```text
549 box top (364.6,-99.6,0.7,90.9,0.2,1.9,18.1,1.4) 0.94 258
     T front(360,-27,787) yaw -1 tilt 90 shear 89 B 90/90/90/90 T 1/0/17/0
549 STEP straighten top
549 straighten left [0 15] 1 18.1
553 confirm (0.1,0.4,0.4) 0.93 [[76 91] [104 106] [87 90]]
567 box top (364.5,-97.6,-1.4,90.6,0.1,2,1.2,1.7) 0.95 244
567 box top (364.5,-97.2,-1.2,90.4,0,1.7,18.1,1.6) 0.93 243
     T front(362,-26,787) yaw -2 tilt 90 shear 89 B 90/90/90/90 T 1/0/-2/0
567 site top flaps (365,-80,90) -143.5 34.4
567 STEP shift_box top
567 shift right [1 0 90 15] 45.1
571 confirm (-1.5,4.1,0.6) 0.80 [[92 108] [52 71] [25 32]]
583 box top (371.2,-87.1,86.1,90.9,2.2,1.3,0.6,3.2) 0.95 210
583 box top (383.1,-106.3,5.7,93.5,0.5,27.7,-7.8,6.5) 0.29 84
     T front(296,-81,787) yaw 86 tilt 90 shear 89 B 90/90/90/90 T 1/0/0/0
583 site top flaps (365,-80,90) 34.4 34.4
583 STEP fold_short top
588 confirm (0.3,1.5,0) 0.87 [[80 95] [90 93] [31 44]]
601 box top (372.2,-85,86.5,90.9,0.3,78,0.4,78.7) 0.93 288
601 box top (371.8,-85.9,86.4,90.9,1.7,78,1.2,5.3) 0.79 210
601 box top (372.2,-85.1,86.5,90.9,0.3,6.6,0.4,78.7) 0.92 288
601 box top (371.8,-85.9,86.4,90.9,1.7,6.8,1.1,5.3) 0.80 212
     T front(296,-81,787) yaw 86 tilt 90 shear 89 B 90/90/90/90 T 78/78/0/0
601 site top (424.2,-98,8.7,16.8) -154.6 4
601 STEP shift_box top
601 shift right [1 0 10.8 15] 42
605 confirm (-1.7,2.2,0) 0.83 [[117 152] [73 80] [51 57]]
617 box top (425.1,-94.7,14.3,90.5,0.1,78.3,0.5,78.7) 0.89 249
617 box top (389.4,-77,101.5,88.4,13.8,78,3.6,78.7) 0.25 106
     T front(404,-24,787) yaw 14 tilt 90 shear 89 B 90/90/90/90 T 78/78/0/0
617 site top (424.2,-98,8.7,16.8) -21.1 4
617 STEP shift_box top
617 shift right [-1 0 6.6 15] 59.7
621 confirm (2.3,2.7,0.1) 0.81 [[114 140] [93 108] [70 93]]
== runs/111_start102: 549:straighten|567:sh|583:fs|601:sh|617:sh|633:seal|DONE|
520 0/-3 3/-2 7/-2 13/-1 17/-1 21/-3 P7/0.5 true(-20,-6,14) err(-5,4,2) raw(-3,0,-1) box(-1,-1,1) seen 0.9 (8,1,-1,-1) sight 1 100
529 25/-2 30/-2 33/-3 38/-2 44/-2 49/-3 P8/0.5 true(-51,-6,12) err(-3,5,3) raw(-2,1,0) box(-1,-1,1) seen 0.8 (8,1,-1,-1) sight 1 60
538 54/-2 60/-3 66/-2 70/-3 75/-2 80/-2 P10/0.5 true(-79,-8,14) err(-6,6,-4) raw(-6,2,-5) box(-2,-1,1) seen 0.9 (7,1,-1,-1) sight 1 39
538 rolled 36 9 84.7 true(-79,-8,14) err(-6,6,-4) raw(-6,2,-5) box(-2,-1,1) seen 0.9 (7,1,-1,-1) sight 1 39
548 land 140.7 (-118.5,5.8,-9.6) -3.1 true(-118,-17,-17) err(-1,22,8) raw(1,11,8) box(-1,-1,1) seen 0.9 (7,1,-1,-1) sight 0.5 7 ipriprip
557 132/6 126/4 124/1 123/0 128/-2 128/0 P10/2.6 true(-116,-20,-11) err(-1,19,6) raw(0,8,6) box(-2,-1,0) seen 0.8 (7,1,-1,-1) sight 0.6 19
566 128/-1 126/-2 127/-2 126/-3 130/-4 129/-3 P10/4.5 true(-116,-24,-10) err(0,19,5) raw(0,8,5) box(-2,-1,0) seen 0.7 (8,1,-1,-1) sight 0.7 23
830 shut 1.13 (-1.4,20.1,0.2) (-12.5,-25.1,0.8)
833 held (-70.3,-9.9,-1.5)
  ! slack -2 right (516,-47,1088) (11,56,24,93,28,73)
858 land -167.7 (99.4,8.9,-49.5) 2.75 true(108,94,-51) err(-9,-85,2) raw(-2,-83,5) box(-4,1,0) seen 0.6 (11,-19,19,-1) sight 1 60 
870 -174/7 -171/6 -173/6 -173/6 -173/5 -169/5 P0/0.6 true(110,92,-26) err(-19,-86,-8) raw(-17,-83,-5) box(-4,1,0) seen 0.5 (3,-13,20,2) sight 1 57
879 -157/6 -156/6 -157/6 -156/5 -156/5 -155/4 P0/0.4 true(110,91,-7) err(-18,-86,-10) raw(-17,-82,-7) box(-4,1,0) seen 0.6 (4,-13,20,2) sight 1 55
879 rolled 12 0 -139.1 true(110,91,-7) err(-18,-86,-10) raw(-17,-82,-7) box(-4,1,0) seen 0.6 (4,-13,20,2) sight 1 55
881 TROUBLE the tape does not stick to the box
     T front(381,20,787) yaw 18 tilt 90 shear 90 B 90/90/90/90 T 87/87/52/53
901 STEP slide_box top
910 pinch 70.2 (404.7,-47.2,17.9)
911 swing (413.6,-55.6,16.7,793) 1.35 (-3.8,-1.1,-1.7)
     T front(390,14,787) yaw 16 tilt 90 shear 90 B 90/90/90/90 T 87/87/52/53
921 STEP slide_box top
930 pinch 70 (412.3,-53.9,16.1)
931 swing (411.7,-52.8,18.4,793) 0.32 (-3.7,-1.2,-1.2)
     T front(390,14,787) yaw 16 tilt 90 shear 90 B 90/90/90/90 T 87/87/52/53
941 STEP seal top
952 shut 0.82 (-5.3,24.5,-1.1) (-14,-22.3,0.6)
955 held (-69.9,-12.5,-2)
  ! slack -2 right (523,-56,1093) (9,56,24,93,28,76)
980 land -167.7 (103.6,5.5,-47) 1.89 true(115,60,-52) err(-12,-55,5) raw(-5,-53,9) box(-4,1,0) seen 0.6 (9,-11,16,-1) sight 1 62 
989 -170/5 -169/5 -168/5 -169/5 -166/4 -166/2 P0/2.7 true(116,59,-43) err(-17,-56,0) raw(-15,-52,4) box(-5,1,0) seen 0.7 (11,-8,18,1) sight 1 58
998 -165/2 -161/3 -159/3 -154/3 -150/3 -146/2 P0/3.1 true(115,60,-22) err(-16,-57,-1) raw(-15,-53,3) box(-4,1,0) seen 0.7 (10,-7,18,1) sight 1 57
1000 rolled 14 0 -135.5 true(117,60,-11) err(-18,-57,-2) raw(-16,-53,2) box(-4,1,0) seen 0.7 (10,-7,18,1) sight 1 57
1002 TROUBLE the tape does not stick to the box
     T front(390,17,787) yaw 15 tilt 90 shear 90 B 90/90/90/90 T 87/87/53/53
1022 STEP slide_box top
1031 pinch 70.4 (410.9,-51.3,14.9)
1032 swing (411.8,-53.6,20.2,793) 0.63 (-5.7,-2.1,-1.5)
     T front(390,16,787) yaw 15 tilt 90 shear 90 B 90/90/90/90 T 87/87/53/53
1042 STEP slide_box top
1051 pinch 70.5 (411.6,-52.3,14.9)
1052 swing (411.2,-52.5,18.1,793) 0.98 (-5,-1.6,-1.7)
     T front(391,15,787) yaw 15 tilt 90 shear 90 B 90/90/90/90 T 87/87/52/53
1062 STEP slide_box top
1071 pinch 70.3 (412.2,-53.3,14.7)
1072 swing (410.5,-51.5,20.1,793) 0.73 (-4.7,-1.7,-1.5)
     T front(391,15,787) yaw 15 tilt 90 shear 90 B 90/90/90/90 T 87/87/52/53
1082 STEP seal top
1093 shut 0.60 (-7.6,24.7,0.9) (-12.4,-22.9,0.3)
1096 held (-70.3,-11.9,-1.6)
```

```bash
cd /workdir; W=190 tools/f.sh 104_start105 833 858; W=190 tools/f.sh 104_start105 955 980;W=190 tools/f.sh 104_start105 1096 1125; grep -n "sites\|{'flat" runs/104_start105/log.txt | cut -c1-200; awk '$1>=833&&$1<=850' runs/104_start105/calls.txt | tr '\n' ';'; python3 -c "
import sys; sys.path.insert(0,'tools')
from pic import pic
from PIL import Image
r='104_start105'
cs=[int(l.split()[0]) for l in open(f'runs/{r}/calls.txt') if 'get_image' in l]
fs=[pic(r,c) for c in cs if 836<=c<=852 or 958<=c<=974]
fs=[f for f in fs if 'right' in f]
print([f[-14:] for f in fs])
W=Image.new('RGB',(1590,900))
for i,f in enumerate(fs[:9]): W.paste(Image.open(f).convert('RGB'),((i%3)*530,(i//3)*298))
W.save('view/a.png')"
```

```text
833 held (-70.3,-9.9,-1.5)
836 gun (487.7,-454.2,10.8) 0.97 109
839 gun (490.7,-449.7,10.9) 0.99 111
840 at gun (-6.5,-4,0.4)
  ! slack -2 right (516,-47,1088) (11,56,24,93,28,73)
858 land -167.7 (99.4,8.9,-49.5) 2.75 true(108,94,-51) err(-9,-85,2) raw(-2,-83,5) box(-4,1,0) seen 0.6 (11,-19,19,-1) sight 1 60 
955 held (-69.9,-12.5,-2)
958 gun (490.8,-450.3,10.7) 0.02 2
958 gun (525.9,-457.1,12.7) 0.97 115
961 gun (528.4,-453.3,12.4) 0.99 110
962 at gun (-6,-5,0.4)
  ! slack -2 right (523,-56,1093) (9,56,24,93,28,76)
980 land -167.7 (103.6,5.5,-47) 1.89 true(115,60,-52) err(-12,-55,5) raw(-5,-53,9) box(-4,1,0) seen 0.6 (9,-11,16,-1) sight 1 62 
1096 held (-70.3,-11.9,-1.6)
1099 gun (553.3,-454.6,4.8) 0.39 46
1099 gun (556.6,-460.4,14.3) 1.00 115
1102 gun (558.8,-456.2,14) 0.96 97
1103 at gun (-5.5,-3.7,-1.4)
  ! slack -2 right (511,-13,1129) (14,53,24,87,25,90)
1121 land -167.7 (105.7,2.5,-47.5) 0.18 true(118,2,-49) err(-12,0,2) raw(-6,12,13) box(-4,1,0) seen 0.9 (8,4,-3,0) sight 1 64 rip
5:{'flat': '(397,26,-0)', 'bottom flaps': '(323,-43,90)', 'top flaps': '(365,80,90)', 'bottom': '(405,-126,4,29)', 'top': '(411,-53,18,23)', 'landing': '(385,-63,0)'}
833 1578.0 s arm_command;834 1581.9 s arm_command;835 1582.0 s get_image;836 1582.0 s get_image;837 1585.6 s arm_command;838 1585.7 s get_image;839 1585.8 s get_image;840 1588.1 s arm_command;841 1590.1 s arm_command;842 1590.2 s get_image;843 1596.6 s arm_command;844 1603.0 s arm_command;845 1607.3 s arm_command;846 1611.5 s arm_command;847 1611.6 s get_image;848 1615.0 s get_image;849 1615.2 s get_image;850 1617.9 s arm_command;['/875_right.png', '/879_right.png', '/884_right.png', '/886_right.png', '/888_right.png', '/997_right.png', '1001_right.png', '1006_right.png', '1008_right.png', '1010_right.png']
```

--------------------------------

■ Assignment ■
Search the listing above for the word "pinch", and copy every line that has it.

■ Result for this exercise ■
910 pinch 70.2 (404.7,-47.2,17.9)
930 pinch 70 (412.3,-53.9,16.1)
1031 pinch 70.4 (410.9,-51.3,14.9)
1051 pinch 70.5 (411.6,-52.3,14.9)
1071 pinch 70.3 (412.2,-53.3,14.7)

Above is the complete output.